每4人登顶至少1人死亡,它是不甘第二的“野蛮巨峰”

登山圈里有这样一句话:登珠峰玩的是钱,登乔戈里峰玩的是命。

按照国际登山界不成文的惯例,如果房间里只有一张椅子,那么所有登顶珠峰的人都会让座给登顶乔戈里峰的人。

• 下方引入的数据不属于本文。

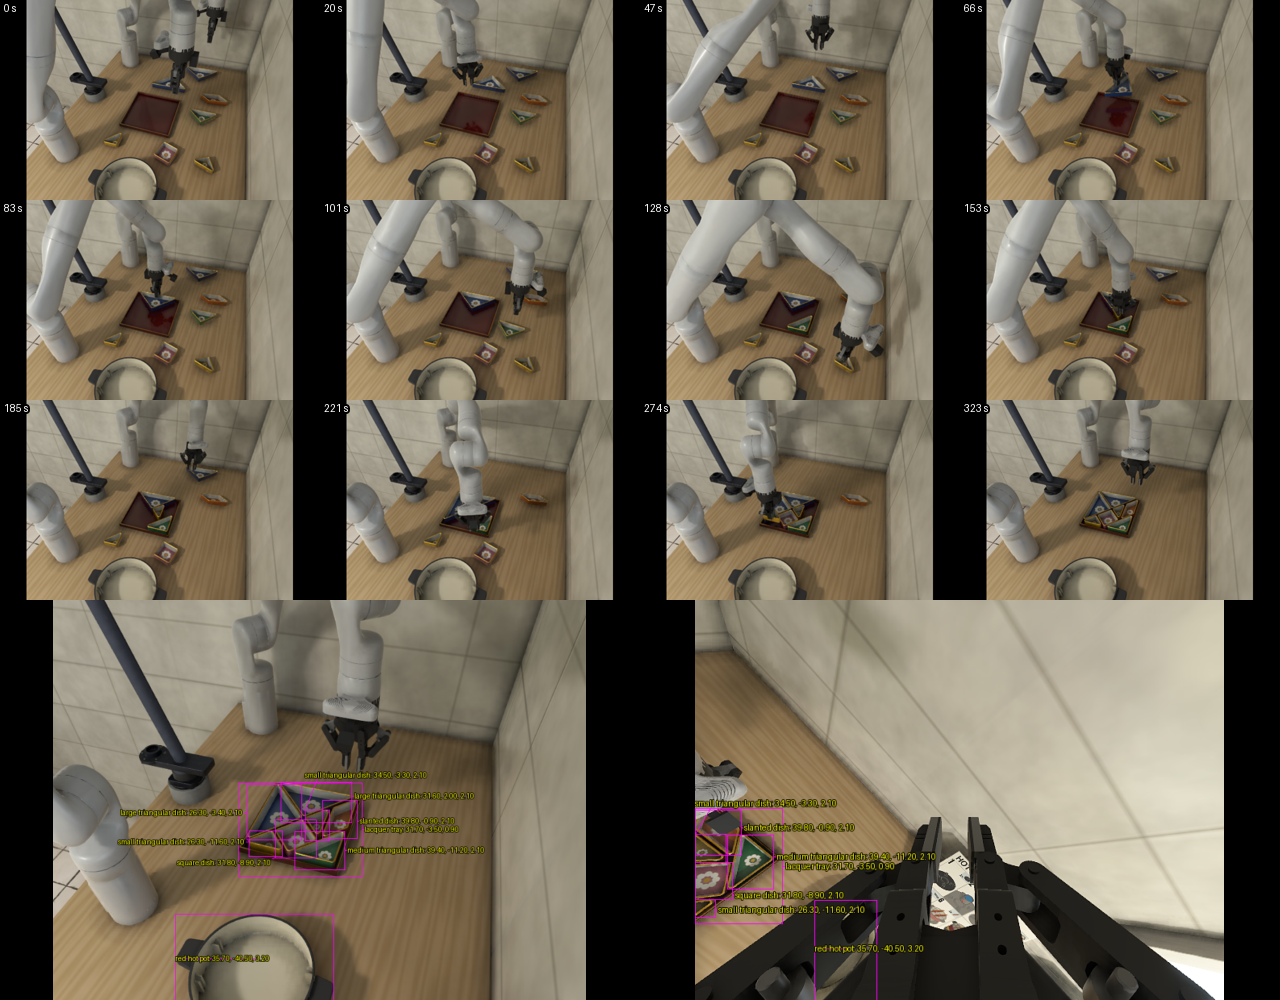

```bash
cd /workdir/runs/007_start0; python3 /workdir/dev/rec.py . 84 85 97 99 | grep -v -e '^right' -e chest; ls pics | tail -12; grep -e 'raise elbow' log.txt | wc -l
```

——邱杨《乔戈里峰,去看生命禁区的风景》

2018年1月26日,一支已攀登至乔戈里峰海拔6400米处的波兰登山队,突然撤回营地。

第二天,178公里外,他们连夜成功救援了一位在南迦帕尔巴特峰遇险的登山者,却也因此错失了冬攀乔戈里的最佳时机。

波兰登山队员Denis Urubko尝试说服队伍继续在2月攀登无果,于是私自愤然离开,决定独攀乔戈里。

要知道,Denis Urubko可是一位曾成功攀登过全部14座8000+高山的卓越登山家,堪称目前活跃的8000米登山者中顶级强者。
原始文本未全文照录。